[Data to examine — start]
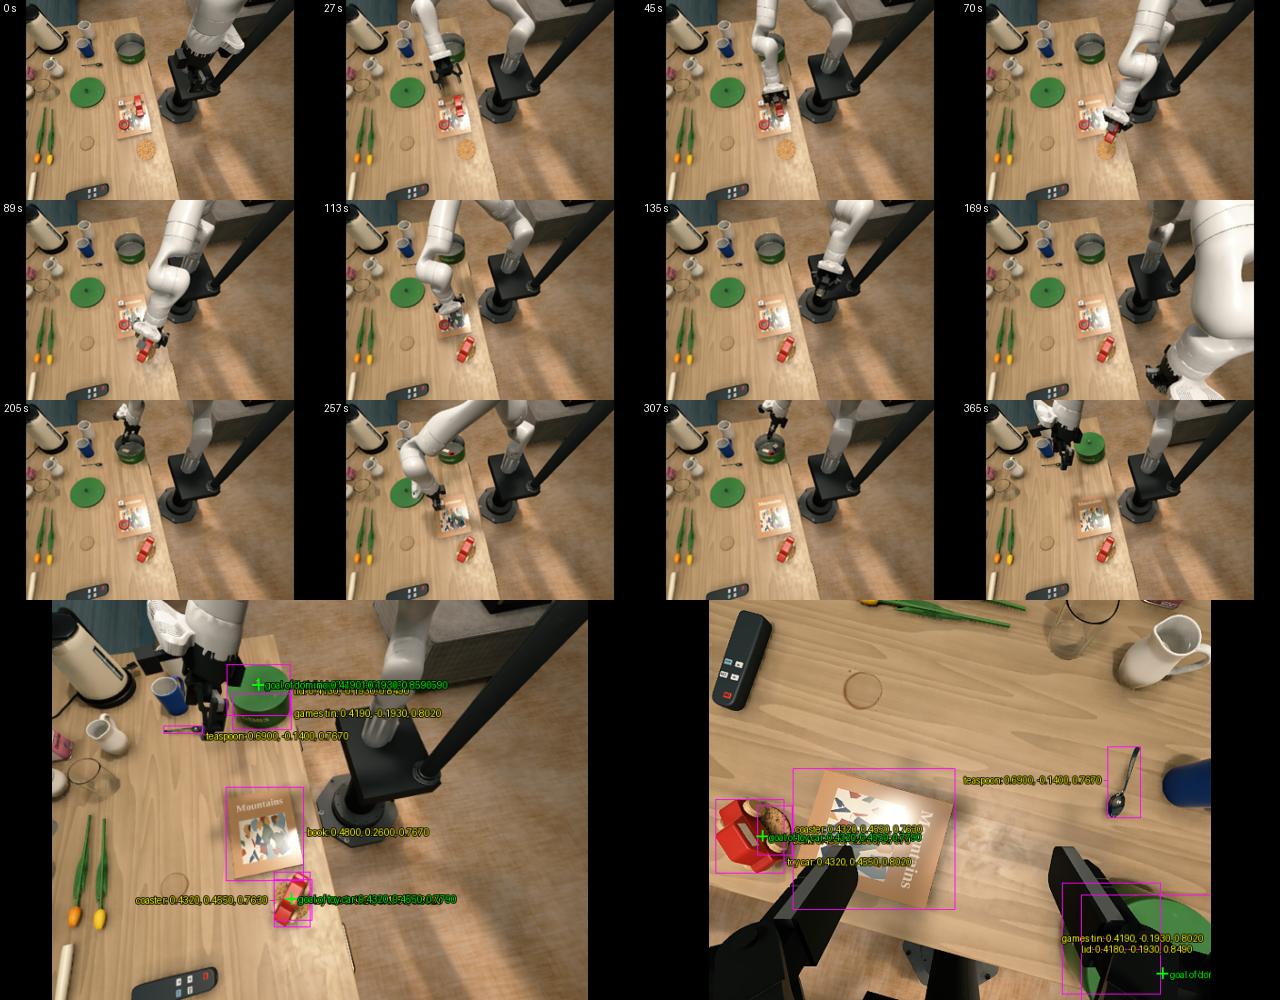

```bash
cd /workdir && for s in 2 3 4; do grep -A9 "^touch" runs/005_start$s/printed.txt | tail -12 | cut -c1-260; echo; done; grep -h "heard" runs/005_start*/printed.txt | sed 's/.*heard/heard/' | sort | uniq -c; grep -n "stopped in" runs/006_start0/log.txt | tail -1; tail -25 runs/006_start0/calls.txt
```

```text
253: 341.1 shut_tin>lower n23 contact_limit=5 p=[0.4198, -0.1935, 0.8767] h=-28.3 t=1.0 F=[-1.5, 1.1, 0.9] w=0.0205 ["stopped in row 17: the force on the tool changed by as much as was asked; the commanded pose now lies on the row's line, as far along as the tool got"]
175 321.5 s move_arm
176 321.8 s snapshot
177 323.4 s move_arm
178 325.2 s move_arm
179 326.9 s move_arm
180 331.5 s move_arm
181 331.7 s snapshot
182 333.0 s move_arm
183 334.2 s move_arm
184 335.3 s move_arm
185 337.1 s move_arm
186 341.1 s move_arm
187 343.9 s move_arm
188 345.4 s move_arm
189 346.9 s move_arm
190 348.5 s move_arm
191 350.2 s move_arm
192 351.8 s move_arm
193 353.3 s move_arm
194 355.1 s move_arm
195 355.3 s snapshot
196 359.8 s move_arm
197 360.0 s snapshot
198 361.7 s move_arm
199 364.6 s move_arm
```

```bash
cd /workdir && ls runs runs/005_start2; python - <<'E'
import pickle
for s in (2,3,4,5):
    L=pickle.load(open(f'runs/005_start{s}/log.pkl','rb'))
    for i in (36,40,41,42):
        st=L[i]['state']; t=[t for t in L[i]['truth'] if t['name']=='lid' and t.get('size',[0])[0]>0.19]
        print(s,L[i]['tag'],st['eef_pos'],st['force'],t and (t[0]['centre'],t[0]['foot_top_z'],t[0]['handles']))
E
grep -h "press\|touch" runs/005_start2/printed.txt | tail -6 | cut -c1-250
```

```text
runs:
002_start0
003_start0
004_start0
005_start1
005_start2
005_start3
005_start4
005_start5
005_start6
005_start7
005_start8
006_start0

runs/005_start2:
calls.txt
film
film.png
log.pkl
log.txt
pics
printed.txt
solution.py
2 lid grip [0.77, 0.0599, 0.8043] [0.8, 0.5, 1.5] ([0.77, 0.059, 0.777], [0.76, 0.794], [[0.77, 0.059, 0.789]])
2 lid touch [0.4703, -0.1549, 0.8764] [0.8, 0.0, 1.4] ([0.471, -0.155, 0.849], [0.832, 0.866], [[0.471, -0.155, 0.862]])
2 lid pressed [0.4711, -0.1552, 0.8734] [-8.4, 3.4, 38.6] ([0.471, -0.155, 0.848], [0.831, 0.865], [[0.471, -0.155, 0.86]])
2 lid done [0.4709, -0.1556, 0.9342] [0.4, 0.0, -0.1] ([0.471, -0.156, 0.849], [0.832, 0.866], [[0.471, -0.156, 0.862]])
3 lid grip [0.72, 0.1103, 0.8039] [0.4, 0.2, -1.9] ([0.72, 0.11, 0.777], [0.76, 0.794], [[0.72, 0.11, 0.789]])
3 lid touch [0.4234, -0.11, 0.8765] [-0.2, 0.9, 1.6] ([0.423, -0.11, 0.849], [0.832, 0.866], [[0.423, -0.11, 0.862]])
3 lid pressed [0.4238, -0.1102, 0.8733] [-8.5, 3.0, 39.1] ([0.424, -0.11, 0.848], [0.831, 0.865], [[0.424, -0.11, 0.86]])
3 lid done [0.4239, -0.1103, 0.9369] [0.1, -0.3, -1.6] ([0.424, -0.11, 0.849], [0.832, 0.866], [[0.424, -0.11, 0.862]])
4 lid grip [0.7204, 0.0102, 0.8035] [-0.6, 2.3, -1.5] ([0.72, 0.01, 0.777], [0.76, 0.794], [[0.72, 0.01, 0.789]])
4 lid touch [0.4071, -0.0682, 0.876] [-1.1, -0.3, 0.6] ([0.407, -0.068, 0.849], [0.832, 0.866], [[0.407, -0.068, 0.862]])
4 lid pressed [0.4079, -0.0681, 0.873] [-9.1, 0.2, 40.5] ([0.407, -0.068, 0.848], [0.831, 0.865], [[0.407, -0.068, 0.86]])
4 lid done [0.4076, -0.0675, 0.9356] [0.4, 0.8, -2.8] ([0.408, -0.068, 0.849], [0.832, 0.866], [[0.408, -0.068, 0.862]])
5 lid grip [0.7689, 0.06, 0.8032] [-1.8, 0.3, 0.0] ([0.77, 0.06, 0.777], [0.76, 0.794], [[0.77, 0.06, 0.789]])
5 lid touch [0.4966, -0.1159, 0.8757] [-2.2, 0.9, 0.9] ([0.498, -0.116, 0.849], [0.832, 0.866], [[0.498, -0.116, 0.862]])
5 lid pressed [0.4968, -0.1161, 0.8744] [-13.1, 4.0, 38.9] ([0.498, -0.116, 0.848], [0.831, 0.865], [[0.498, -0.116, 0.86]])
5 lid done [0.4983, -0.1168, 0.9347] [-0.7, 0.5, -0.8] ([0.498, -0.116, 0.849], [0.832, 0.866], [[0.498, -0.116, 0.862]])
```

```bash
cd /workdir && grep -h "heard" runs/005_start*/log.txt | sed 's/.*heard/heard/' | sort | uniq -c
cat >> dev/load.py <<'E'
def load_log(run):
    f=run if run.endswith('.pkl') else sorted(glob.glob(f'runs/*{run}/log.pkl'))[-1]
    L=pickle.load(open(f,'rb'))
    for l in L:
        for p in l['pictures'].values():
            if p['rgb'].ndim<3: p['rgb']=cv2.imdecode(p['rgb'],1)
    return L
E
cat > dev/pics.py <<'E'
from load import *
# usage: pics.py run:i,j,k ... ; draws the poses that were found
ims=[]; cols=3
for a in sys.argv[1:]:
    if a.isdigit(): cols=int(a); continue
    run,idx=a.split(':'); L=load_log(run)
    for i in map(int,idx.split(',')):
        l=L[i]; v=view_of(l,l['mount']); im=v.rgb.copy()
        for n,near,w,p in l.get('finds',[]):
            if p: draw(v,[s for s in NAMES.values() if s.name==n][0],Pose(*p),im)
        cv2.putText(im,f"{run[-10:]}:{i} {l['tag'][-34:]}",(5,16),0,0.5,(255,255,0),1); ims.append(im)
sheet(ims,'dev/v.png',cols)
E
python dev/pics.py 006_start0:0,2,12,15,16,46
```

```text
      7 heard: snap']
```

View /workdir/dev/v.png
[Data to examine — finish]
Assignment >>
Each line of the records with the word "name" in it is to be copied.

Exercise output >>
        st=L[i]['state']; t=[t for t in L[i]['truth'] if t['name']=='lid' and t.get('size',[0])[0]>0.19]
            if p: draw(v,[s for s in NAMES.values() if s.name==n][0],Pose(*p),im)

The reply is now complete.